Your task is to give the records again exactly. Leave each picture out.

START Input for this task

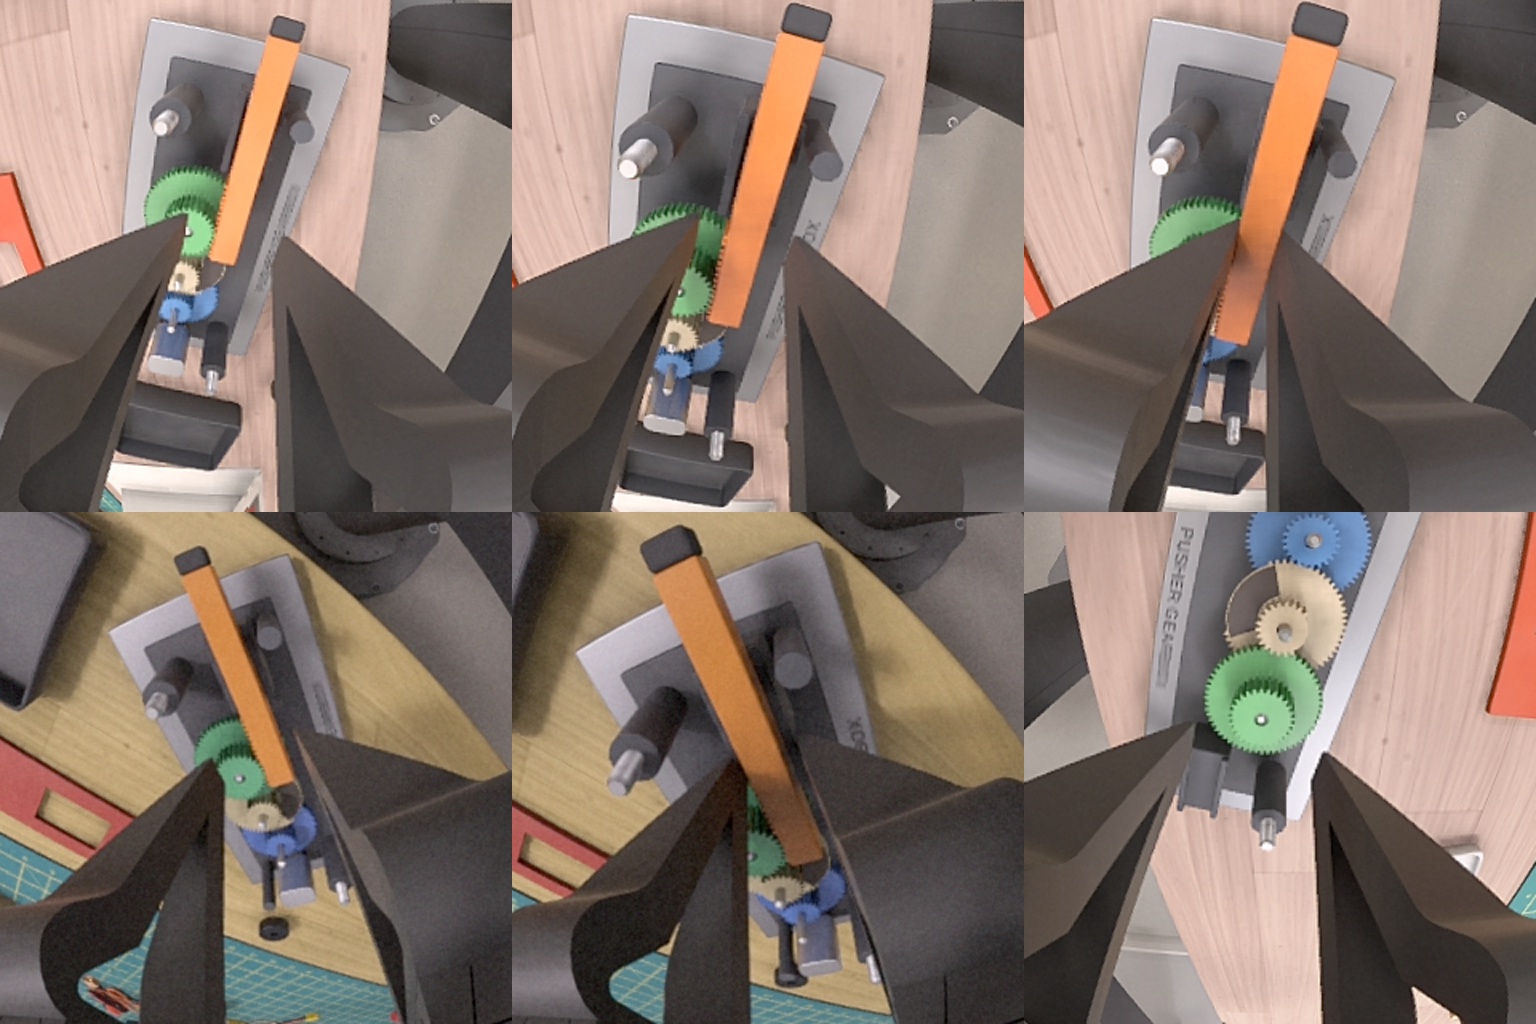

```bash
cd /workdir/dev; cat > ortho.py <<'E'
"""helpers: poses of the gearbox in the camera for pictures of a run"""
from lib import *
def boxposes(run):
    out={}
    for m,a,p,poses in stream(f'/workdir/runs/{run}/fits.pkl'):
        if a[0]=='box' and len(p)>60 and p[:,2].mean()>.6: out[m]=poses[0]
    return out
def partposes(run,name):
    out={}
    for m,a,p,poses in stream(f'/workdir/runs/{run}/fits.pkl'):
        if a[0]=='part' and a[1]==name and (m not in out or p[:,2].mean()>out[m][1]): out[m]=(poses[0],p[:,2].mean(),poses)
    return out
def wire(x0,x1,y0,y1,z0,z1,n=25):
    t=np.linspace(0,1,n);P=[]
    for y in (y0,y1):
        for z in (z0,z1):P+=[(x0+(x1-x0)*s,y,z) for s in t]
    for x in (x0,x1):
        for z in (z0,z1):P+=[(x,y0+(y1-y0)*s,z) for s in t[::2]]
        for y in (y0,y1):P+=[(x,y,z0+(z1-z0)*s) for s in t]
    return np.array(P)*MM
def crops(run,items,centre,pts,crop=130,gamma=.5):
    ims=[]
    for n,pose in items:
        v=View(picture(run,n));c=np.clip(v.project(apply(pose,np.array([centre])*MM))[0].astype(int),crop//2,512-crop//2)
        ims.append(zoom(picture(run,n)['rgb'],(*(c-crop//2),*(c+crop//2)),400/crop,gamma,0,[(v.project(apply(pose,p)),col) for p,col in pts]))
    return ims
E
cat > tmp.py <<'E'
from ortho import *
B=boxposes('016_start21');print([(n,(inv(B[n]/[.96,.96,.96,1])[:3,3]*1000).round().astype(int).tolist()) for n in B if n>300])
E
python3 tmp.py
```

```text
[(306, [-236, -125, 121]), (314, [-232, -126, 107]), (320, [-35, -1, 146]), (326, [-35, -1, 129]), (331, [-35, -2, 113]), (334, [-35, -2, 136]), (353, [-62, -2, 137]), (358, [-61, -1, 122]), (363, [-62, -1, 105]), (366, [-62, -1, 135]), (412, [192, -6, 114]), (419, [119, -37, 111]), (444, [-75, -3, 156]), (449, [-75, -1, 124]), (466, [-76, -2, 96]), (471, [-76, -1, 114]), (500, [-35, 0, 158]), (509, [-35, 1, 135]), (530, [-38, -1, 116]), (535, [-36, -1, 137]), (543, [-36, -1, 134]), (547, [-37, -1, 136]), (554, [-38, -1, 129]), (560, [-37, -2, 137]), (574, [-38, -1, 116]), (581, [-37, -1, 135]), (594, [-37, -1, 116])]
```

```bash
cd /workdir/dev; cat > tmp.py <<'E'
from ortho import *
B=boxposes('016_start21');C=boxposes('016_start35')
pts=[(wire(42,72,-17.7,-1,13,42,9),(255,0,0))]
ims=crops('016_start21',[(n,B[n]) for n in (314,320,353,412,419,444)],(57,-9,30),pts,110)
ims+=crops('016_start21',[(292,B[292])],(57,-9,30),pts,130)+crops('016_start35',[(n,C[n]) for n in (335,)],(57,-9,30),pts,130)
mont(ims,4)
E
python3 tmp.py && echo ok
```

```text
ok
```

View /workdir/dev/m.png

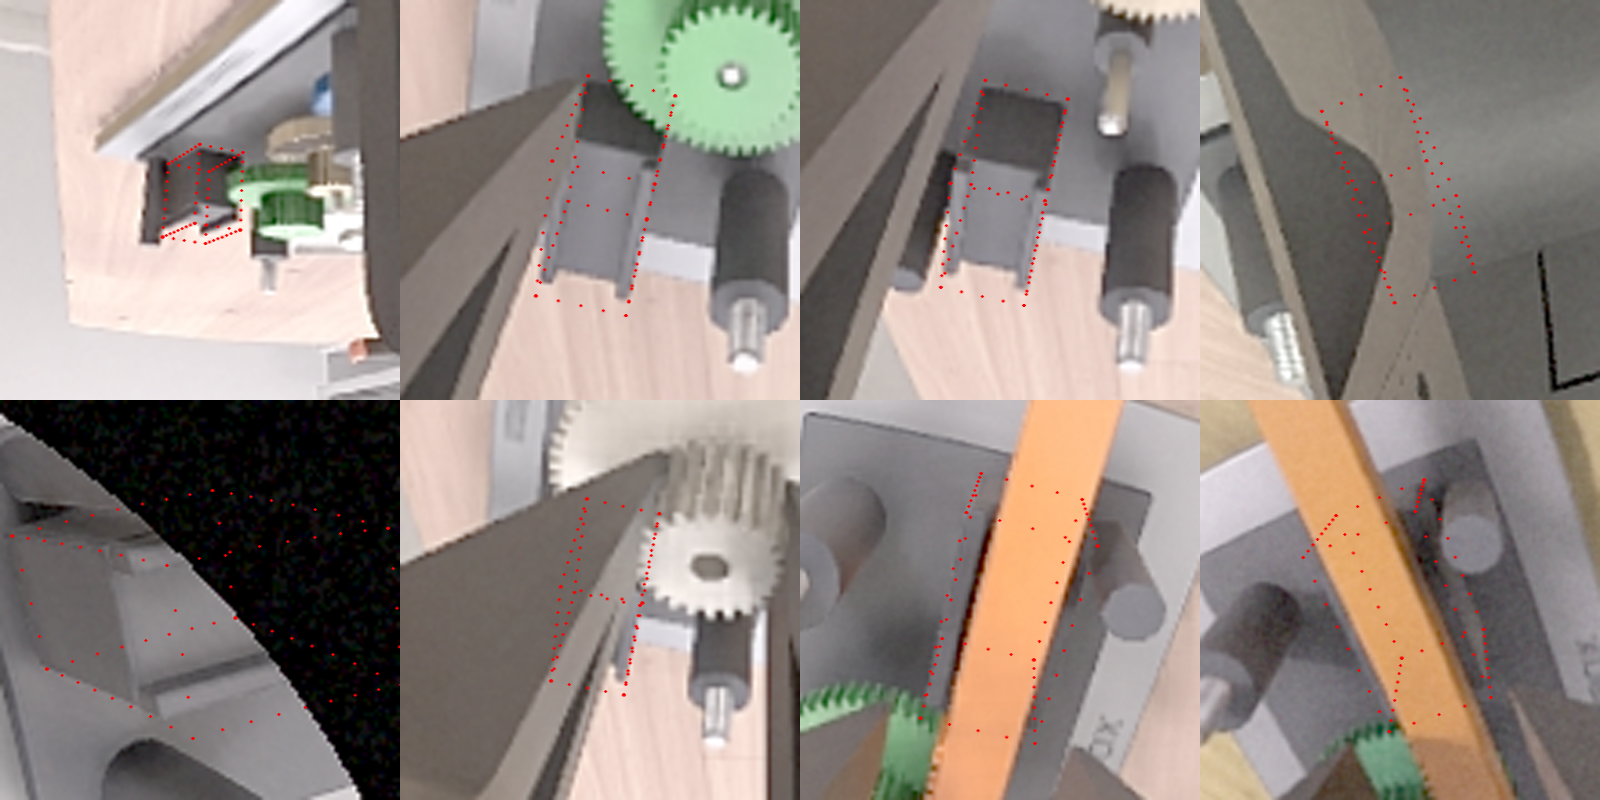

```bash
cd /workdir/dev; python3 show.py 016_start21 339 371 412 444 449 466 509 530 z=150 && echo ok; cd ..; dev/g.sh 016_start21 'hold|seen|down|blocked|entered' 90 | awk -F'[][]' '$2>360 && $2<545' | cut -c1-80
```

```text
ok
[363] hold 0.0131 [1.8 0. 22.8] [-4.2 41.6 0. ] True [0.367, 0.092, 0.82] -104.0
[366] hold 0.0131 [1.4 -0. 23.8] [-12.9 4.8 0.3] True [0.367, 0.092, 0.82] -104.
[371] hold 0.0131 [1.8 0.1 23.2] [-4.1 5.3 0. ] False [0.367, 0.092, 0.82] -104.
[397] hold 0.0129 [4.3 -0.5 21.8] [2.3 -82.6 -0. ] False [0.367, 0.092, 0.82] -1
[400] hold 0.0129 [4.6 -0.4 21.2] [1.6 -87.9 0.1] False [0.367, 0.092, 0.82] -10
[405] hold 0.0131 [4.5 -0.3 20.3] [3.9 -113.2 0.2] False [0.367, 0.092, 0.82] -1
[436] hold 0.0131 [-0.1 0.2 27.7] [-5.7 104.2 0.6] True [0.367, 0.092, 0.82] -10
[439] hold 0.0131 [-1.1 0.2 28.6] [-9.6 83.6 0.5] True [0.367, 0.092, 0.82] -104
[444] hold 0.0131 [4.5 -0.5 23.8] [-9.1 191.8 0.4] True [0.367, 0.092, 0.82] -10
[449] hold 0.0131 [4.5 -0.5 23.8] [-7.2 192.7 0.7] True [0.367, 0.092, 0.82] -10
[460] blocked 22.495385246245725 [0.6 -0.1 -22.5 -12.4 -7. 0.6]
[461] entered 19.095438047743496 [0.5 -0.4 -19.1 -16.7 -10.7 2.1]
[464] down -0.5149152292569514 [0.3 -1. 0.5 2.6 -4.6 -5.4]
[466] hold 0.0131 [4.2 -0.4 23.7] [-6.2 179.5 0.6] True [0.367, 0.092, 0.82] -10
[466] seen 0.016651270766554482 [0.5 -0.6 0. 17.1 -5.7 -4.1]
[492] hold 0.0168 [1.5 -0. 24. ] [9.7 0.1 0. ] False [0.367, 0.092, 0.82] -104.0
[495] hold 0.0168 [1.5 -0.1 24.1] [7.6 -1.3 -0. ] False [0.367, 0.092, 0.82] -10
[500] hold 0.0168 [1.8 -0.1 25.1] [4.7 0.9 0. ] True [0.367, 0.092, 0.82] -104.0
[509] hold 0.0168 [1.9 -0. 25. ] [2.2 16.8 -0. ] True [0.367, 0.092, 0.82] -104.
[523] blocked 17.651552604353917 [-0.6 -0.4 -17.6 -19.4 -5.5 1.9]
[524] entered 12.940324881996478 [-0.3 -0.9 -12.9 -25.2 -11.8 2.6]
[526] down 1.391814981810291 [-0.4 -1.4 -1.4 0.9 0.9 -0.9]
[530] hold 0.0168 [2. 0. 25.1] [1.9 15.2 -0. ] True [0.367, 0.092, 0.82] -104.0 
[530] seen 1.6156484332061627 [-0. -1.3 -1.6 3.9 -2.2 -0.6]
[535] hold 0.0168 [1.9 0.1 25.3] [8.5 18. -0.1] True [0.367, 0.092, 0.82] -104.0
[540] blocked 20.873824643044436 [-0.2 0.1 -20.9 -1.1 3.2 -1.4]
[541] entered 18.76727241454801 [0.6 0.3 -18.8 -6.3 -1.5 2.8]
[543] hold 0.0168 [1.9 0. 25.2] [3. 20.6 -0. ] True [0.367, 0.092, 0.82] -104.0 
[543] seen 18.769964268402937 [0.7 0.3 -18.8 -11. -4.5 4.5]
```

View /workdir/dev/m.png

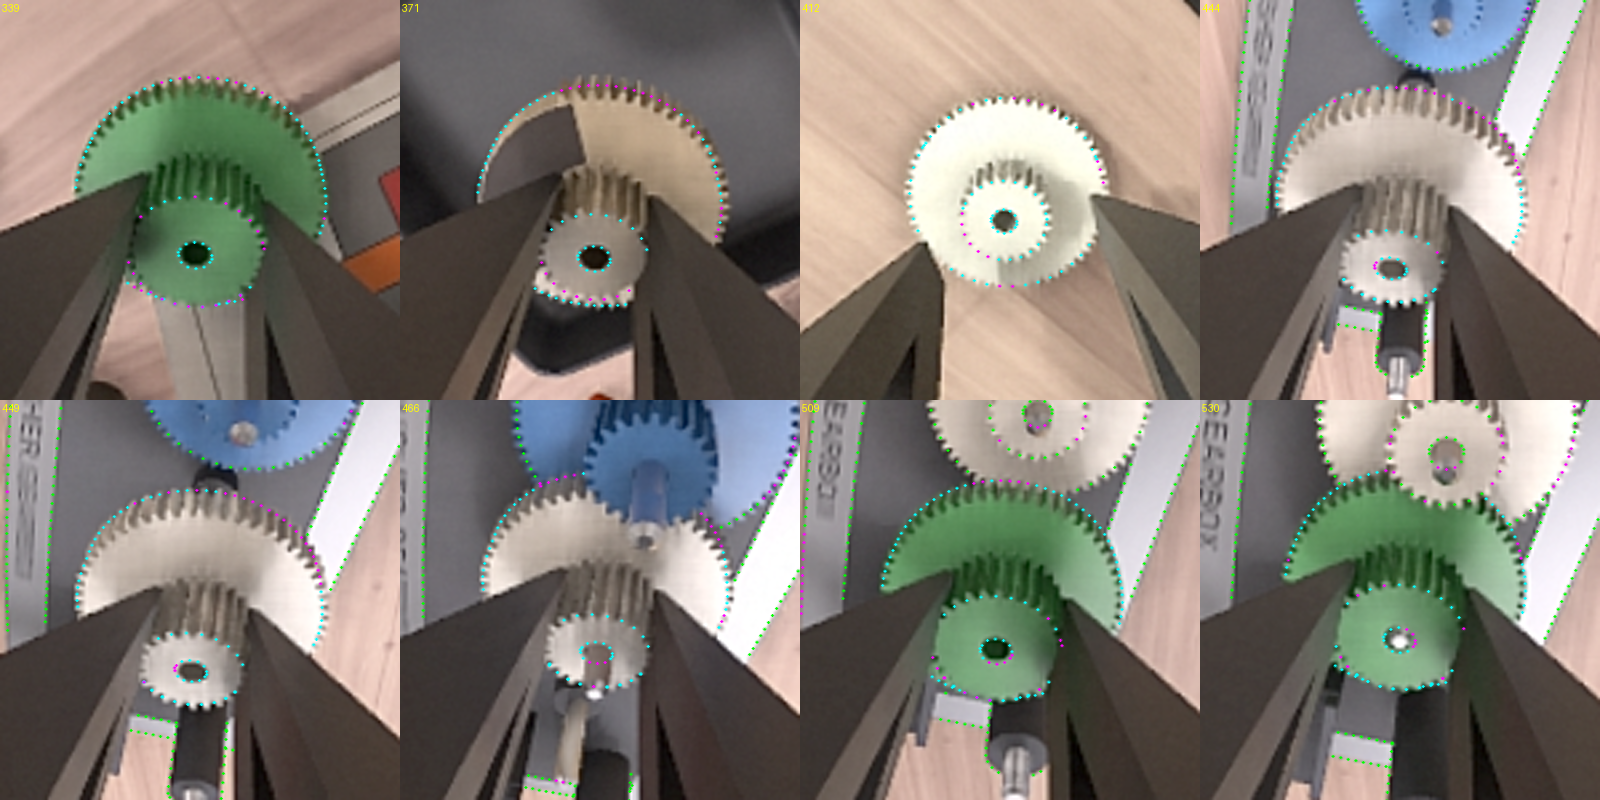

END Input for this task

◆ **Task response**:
```bash
cd /workdir/dev; cat > ortho.py <<'E'
"""helpers: poses of the gearbox in the camera for pictures of a run"""
from lib import *
def boxposes(run):
    out={}
    for m,a,p,poses in stream(f'/workdir/runs/{run}/fits.pkl'):
        if a[0]=='box' and len(p)>60 and p[:,2].mean()>.6: out[m]=poses[0]
    return out
def partposes(run,name):
    out={}
    for m,a,p,poses in stream(f'/workdir/runs/{run}/fits.pkl'):
        if a[0]=='part' and a[1]==name and (m not in out or p[:,2].mean()>out[m][1]): out[m]=(poses[0],p[:,2].mean(),poses)
    return out
def wire(x0,x1,y0,y1,z0,z1,n=25):
    t=np.linspace(0,1,n);P=[]
    for y in (y0,y1):
        for z in (z0,z1):P+=[(x0+(x1-x0)*s,y,z) for s in t]
    for x in (x0,x1):
        for z in (z0,z1):P+=[(x,y0+(y1-y0)*s,z) for s in t[::2]]
        for y in (y0,y1):P+=[(x,y,z0+(z1-z0)*s) for s in t]
    return np.array(P)*MM
def crops(run,items,centre,pts,crop=130,gamma=.5):
    ims=[]
    for n,pose in items:
        v=View(picture(run,n));c=np.clip(v.project(apply(pose,np.array([centre])*MM))[0].astype(int),crop//2,512-crop//2)
        ims.append(zoom(picture(run,n)['rgb'],(*(c-crop//2),*(c+crop//2)),400/crop,gamma,0,[(v.project(apply(pose,p)),col) for p,col in pts]))
    return ims
E
cat > tmp.py <<'E'
from ortho import *
B=boxposes('016_start21');print([(n,(inv(B[n]/[.96,.96,.96,1])[:3,3]*1000).round().astype(int).tolist()) for n in B if n>300])
E
python3 tmp.py
```

```text
[(306, [-236, -125, 121]), (314, [-232, -126, 107]), (320, [-35, -1, 146]), (326, [-35, -1, 129]), (331, [-35, -2, 113]), (334, [-35, -2, 136]), (353, [-62, -2, 137]), (358, [-61, -1, 122]), (363, [-62, -1, 105]), (366, [-62, -1, 135]), (412, [192, -6, 114]), (419, [119, -37, 111]), (444, [-75, -3, 156]), (449, [-75, -1, 124]), (466, [-76, -2, 96]), (471, [-76, -1, 114]), (500, [-35, 0, 158]), (509, [-35, 1, 135]), (530, [-38, -1, 116]), (535, [-36, -1, 137]), (543, [-36, -1, 134]), (547, [-37, -1, 136]), (554, [-38, -1, 129]), (560, [-37, -2, 137]), (574, [-38, -1, 116]), (581, [-37, -1, 135]), (594, [-37, -1, 116])]
```

```bash
cd /workdir/dev; cat > tmp.py <<'E'
from ortho import *
B=boxposes('016_start21');C=boxposes('016_start35')
pts=[(wire(42,72,-17.7,-1,13,42,9),(255,0,0))]
ims=crops('016_start21',[(n,B[n]) for n in (314,320,353,412,419,444)],(57,-9,30),pts,110)
ims+=crops('016_start21',[(292,B[292])],(57,-9,30),pts,130)+crops('016_start35',[(n,C[n]) for n in (335,)],(57,-9,30),pts,130)
mont(ims,4)
E
python3 tmp.py && echo ok
```

```text
ok
```

View /workdir/dev/m.png


```bash
cd /workdir/dev; python3 show.py 016_start21 339 371 412 444 449 466 509 530 z=150 && echo ok; cd ..; dev/g.sh 016_start21 'hold|seen|down|blocked|entered' 90 | awk -F'[][]' '$2>360 && $2<545' | cut -c1-80
```

```text
ok
[363] hold 0.0131 [1.8 0. 22.8] [-4.2 41.6 0. ] True [0.367, 0.092, 0.82] -104.0
[366] hold 0.0131 [1.4 -0. 23.8] [-12.9 4.8 0.3] True [0.367, 0.092, 0.82] -104.
[371] hold 0.0131 [1.8 0.1 23.2] [-4.1 5.3 0. ] False [0.367, 0.092, 0.82] -104.
[397] hold 0.0129 [4.3 -0.5 21.8] [2.3 -82.6 -0. ] False [0.367, 0.092, 0.82] -1
[400] hold 0.0129 [4.6 -0.4 21.2] [1.6 -87.9 0.1] False [0.367, 0.092, 0.82] -10
[405] hold 0.0131 [4.5 -0.3 20.3] [3.9 -113.2 0.2] False [0.367, 0.092, 0.82] -1
[436] hold 0.0131 [-0.1 0.2 27.7] [-5.7 104.2 0.6] True [0.367, 0.092, 0.82] -10
[439] hold 0.0131 [-1.1 0.2 28.6] [-9.6 83.6 0.5] True [0.367, 0.092, 0.82] -104
[444] hold 0.0131 [4.5 -0.5 23.8] [-9.1 191.8 0.4] True [0.367, 0.092, 0.82] -10
[449] hold 0.0131 [4.5 -0.5 23.8] [-7.2 192.7 0.7] True [0.367, 0.092, 0.82] -10
[460] blocked 22.495385246245725 [0.6 -0.1 -22.5 -12.4 -7. 0.6]
[461] entered 19.095438047743496 [0.5 -0.4 -19.1 -16.7 -10.7 2.1]
[464] down -0.5149152292569514 [0.3 -1. 0.5 2.6 -4.6 -5.4]
[466] hold 0.0131 [4.2 -0.4 23.7] [-6.2 179.5 0.6] True [0.367, 0.092, 0.82] -10
[466] seen 0.016651270766554482 [0.5 -0.6 0. 17.1 -5.7 -4.1]
[492] hold 0.0168 [1.5 -0. 24. ] [9.7 0.1 0. ] False [0.367, 0.092, 0.82] -104.0
[495] hold 0.0168 [1.5 -0.1 24.1] [7.6 -1.3 -0. ] False [0.367, 0.092, 0.82] -10
[500] hold 0.0168 [1.8 -0.1 25.1] [4.7 0.9 0. ] True [0.367, 0.092, 0.82] -104.0
[509] hold 0.0168 [1.9 -0. 25. ] [2.2 16.8 -0. ] True [0.367, 0.092, 0.82] -104.
[523] blocked 17.651552604353917 [-0.6 -0.4 -17.6 -19.4 -5.5 1.9]
[524] entered 12.940324881996478 [-0.3 -0.9 -12.9 -25.2 -11.8 2.6]
[526] down 1.391814981810291 [-0.4 -1.4 -1.4 0.9 0.9 -0.9]
[530] hold 0.0168 [2. 0. 25.1] [1.9 15.2 -0. ] True [0.367, 0.092, 0.82] -104.0 
[530] seen 1.6156484332061627 [-0. -1.3 -1.6 3.9 -2.2 -0.6]
[535] hold 0.0168 [1.9 0.1 25.3] [8.5 18. -0.1] True [0.367, 0.092, 0.82] -104.0
[540] blocked 20.873824643044436 [-0.2 0.1 -20.9 -1.1 3.2 -1.4]
[541] entered 18.76727241454801 [0.6 0.3 -18.8 -6.3 -1.5 2.8]
[543] hold 0.0168 [1.9 0. 25.2] [3. 20.6 -0. ] True [0.367, 0.092, 0.82] -104.0 
[543] seen 18.769964268402937 [0.7 0.3 -18.8 -11. -4.5 4.5]
```

View /workdir/dev/m.png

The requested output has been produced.